Think about what you remember. Most of us rarely remember facts and information. The stuff that sticks in our minds are the personal narratives that reaches our hearts and puzzles us. So why are we still building websites stripped of all that when we are selling our product or cause, or branding ourselves or our companies online?
The rise of social media have made it strikingly clear that you get much more traction by telling a good story with real human emotions and thoughts. Yet the classic corporate website or personal portfolio site still remain the main channel for most of us. It’s time to take a leap forward.
When you start planning your next website don’t sketch out the traditional structure with a homepage, about, products and whichever sub-categories you have. Think of the stories you can tell instead, and think of creating a universe with this. How would you introduce yourself or your companies if you were doing it at a dinner party in a personal voice? How you would serve your content if it was a Hollywood movie or a great novel? What is the tale around what you do? You don’t have to trash everything you know about websites, just adjust your approach a bit.

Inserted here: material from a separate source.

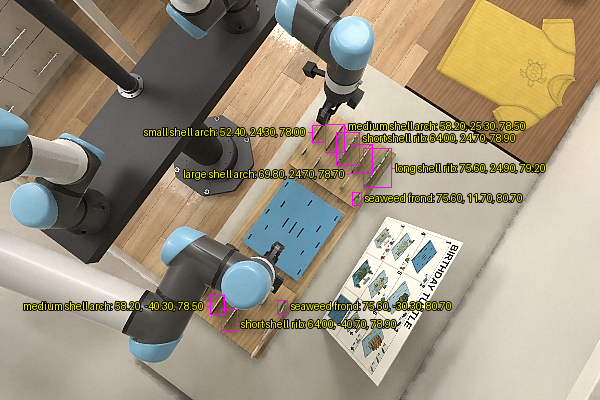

A recent example of the story driven approach is Magnum photographer Larry Towell’s personal portfolio site called Larry Towell’s General Store. Larry happens to be a pretty awesome storyteller who produces photo-books, films and even composes and records music. But you would be amazed how many great storytellers forget about their trade when they build their own website. The traditional approach to a photographers portfolio site is a collection of single images with some info and metadata, that you can browse in a more or less elegant fashion.
Image may be NSFW.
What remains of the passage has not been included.